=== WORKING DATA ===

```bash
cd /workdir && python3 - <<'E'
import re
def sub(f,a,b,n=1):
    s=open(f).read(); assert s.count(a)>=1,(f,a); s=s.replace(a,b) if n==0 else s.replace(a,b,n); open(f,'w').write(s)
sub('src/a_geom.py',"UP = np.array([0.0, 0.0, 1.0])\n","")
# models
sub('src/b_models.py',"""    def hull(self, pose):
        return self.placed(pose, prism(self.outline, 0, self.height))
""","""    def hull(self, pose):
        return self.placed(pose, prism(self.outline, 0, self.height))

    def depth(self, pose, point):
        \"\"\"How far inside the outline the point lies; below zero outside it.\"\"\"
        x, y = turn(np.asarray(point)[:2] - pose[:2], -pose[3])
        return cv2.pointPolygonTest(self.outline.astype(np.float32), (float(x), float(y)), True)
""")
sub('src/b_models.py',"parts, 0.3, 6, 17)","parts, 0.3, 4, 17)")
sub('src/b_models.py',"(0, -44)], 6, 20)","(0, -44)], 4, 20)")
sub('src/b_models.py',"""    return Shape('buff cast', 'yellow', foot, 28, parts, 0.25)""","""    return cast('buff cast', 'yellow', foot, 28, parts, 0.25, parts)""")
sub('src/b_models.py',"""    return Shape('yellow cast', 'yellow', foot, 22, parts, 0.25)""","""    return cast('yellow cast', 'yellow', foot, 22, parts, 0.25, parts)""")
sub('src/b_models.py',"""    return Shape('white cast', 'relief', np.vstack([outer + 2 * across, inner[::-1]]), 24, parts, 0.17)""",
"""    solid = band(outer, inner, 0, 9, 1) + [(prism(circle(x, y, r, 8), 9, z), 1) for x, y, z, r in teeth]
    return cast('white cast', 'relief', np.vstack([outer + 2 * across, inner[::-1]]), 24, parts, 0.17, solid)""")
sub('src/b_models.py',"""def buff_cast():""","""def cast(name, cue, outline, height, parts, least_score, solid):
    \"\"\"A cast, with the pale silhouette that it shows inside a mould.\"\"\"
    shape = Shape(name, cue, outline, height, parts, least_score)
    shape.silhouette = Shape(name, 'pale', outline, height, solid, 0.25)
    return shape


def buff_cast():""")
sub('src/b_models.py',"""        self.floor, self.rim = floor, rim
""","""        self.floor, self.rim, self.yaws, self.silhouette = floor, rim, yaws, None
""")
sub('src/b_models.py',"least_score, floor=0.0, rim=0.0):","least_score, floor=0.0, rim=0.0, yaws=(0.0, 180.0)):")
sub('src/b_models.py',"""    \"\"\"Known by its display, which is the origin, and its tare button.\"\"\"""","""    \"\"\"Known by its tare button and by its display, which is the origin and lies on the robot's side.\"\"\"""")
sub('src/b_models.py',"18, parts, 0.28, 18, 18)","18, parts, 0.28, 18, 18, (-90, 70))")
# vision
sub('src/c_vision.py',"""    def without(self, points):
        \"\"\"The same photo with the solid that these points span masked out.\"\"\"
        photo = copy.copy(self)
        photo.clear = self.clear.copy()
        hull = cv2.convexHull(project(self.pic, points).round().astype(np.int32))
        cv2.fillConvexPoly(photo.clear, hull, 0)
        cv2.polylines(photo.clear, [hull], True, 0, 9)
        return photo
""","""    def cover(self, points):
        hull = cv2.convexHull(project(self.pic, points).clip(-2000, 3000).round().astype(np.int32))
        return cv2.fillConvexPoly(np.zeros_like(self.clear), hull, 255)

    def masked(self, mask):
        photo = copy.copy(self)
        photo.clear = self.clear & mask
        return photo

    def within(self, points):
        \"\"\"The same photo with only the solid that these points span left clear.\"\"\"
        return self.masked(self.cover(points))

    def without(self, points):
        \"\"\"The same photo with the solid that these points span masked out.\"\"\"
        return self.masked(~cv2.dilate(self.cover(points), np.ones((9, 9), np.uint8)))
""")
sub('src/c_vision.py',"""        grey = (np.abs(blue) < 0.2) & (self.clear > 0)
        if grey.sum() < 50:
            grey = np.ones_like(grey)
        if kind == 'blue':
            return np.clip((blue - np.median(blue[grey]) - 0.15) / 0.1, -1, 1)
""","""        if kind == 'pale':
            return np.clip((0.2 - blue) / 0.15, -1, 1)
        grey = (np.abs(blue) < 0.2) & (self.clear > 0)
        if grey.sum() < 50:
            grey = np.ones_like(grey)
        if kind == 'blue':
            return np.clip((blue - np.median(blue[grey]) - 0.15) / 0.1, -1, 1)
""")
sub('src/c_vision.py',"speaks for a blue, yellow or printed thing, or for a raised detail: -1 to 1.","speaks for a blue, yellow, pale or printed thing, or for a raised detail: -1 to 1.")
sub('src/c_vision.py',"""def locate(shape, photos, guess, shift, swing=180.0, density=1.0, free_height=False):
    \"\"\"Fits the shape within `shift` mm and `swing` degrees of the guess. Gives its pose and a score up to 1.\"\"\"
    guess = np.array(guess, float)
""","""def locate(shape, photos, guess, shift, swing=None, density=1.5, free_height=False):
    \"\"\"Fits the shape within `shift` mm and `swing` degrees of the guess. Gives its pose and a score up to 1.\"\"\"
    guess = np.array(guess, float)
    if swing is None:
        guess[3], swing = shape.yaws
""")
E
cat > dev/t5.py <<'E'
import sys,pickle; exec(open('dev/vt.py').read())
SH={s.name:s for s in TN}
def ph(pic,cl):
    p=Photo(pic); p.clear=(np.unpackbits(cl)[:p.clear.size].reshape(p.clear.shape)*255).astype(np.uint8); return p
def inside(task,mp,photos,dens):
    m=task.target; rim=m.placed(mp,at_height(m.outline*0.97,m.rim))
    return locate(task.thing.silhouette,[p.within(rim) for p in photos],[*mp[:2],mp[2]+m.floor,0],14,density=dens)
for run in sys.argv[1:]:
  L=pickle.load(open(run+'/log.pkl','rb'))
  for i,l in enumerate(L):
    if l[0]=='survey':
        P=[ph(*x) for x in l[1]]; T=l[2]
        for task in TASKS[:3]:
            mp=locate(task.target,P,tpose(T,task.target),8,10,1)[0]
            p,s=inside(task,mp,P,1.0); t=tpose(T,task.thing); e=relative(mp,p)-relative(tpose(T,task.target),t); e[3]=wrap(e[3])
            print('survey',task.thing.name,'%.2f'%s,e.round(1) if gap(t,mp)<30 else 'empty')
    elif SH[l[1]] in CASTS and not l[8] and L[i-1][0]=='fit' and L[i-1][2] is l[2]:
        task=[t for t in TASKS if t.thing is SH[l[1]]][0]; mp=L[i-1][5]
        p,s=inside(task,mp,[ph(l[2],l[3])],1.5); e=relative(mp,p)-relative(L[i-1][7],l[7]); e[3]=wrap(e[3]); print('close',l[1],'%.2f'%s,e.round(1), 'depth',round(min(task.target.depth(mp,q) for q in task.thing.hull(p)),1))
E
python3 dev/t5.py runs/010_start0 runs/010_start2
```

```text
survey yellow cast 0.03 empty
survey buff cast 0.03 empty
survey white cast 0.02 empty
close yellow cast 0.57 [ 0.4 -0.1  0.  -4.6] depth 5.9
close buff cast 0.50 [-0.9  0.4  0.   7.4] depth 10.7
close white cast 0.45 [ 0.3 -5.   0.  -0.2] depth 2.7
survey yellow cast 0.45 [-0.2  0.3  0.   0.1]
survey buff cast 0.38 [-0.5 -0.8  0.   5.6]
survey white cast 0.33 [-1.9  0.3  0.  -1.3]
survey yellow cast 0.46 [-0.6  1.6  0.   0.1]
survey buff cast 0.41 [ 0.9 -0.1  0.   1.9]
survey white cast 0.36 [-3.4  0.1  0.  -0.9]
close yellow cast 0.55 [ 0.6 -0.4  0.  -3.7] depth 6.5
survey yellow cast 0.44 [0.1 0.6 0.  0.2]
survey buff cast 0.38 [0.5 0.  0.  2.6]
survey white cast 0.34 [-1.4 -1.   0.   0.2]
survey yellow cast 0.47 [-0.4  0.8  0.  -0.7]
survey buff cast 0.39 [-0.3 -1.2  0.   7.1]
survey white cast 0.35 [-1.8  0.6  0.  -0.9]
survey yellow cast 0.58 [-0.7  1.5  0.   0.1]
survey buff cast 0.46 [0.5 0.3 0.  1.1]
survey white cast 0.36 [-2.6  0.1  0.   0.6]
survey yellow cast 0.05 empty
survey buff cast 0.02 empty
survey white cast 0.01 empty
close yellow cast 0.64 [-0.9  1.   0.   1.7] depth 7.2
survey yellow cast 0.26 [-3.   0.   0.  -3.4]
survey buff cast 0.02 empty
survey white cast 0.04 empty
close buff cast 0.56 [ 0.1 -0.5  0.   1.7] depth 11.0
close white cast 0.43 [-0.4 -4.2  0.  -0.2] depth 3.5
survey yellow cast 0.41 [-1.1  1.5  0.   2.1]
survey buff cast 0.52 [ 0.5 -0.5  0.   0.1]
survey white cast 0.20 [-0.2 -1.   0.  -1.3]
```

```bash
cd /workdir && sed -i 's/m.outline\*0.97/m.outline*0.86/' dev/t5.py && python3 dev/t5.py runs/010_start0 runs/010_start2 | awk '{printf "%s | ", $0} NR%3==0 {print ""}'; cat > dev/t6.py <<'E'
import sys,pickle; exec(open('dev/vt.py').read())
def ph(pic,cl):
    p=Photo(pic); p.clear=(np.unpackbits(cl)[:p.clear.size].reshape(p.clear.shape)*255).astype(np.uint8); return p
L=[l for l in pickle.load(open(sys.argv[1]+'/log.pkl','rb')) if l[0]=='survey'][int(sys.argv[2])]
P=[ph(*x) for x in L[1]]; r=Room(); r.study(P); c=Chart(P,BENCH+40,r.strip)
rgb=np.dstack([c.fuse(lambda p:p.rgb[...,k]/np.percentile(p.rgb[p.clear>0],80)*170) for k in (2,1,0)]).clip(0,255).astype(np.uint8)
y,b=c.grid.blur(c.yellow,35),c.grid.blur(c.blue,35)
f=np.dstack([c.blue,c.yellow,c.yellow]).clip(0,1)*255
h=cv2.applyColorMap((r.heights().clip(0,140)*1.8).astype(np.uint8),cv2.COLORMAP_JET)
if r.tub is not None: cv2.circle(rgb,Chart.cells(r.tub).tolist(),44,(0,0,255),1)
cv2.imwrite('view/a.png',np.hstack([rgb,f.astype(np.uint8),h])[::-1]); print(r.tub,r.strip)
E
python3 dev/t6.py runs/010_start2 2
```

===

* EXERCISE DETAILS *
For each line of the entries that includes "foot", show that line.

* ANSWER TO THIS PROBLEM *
sub('src/b_models.py',"""    return Shape('buff cast', 'yellow', foot, 28, parts, 0.25)""","""    return cast('buff cast', 'yellow', foot, 28, parts, 0.25, parts)""")
sub('src/b_models.py',"""    return Shape('yellow cast', 'yellow', foot, 22, parts, 0.25)""","""    return cast('yellow cast', 'yellow', foot, 22, parts, 0.25, parts)""")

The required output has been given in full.